By the end of Buhari’s current rule in 2023, it would be 63 years after Nigeria’s independence, a period within which the country has had 15 leaders, four southerners and 11 northerners. In 63 years, someone of northern extraction has ruled Nigeria for a cumulative of 44 years, but that has not helped the common man in any way.

As it stands today, northern Nigeria is the capital of poverty in the country. Just as it bears the highest rate of children not receiving education and girl-children forced into marriage. It is the bed of child malnutrition cum drug abuse and as a corollary, the hotbed of the most atrocious forms of anger against negligent society as evidenced by varieties of insurgencies and banditry.

When you consider the psychology behind threats to support only candidates with the interest of a region at heart, you then understand the parochial limitations of these regional leaders and their inability to comprehend the fact that everyone who desires to rule Nigeria must love every part of the country without exception. You will understand that these men desire nothing more than bragging rights. You also see reasons behind the obsessive interest in who seats in Abuja, while little or no attention is paid to the activities of governors on whose shoulders most of the decisions that would liberate the north rest.

It is good though that some governors in the north see the value of educating every child. Mallam El Rufai’s Kaduna is an example of such an awakening. Earlier this week, Governor Abdullahi Ganduje of Kano State also launched the Best Education Service Delivery for All programme by introducing 7,500 volunteer teachers, making education compulsory for all children and enabling the arrest of violators of the scheme. But more governors need to listen and embrace the values of education. While education is not an immediate solution to every problem, it is a powerful instrument capable of ultimately liberating people from the debilitating hold of poverty, lack, disease. Quality education can perpetually free people from the shackles of tradition and backward cultural practices that should not be spoken of in this age.

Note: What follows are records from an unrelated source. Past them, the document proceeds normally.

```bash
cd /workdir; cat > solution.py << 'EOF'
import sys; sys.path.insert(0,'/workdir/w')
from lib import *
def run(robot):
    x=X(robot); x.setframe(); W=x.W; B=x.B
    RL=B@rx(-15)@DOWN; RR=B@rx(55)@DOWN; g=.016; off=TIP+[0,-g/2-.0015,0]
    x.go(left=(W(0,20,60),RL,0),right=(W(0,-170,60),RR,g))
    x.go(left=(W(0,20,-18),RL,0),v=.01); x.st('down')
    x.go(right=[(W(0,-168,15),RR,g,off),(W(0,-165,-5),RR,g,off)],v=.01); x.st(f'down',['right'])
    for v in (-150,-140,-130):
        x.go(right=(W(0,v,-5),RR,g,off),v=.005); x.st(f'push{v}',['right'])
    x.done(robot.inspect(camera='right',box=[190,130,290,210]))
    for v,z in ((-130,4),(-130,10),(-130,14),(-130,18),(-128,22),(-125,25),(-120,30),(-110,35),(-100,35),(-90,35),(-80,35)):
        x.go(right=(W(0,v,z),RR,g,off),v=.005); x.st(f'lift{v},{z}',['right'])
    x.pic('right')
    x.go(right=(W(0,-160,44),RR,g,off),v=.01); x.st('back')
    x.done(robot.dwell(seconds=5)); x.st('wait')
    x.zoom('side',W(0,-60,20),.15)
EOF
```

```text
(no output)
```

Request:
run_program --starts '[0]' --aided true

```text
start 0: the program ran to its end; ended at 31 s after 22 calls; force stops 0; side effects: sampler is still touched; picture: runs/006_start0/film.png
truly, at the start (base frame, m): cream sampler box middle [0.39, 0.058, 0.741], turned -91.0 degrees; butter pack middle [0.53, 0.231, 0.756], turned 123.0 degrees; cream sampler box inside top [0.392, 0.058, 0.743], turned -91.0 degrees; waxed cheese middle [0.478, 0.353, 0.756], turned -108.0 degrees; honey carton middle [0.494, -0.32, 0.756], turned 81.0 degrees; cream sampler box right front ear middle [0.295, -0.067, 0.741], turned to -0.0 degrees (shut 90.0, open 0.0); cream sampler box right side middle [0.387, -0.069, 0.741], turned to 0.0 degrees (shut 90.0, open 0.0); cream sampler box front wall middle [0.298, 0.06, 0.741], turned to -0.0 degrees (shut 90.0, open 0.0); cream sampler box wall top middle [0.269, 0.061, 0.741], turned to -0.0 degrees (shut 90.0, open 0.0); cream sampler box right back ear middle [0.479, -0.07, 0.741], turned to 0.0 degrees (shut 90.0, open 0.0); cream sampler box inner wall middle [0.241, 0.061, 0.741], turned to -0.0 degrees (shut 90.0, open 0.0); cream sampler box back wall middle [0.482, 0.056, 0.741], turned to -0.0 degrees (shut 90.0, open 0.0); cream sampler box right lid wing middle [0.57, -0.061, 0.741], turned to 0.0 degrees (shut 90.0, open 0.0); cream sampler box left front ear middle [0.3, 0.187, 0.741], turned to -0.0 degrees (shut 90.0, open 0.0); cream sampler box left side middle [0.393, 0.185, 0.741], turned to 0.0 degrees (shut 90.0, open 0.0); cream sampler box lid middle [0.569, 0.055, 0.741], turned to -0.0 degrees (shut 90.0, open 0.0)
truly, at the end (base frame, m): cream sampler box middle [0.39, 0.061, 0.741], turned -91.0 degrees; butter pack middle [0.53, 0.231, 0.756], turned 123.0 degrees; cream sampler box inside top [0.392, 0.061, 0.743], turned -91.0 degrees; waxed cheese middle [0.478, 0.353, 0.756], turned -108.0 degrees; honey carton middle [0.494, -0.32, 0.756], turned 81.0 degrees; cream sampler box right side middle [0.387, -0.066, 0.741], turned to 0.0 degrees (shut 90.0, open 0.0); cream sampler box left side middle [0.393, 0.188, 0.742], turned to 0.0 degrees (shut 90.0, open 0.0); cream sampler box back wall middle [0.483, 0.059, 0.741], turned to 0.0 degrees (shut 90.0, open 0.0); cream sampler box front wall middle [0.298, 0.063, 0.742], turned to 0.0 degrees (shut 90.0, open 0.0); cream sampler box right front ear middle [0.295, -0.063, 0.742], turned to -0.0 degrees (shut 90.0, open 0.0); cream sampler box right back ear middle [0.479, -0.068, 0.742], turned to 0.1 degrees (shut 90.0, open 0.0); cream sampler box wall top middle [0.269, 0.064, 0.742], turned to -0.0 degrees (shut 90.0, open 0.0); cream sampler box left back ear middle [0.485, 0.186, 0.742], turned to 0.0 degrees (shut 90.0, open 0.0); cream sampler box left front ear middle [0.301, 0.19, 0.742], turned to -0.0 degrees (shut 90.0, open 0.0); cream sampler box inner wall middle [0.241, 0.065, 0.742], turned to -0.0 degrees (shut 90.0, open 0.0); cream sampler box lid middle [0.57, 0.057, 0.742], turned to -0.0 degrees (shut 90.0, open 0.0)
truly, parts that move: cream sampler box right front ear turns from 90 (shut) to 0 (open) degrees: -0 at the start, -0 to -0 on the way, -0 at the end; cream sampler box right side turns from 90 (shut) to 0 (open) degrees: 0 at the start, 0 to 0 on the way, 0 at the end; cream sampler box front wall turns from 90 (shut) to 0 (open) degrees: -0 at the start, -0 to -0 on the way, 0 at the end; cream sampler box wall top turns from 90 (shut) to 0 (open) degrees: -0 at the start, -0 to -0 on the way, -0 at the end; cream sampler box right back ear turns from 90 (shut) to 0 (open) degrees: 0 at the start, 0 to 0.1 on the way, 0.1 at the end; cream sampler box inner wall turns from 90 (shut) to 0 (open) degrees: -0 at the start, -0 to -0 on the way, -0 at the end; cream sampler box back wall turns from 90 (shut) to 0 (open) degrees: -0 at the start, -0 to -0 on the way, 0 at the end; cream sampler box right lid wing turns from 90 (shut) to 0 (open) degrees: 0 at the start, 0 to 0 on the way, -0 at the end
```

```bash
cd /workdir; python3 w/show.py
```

Late chief Obafemi Awolowo, thinker, politician and Premier of the old Western Region, repeatedly drew out the point about education to politicians of his generation. In Philosophy for independent Nigeria, a speech he delivered to some Nigerians studying in the United Kingdom in 1961, Awolowo lamented, “Education is still in its inchoate stages. The masses hunger after education. The position in the south is good, but it is very far from being so in the north. A little over 250,000 children are now receiving primary education in the north as against 1.3million in the east and 1.2 million in the west. Secondary education ought to be free, but only the well-to-do can afford to send their children to any post-primary schools. The award of scholarships tenable in institutions of higher learning and for technical and vocational studies, now lags very much behind the present need of the country, with the result that many a lustrous talent is wasting and rotting away either in a soul depressing job or in an asylum.”

That was where the rain started falling on the north. Except that, rather than take on depressing jobs, the angry children of those years have taken up arms against the country. Nigeria as a whole, not just the north, is currently suffering from the neglect of the children in years past. And unless something is done fast, the destruction, spoken of by Emir Sanusi will surely come to pass. The only other thing is that the north will obviously not suffer those consequences alone. It is the same rain that falls on the bad man, that ruins the parade of the good man. That is why, everyone should be worried. It may be seen as their problem now, but it will be only a matter of time before it becomes everyone’s problem.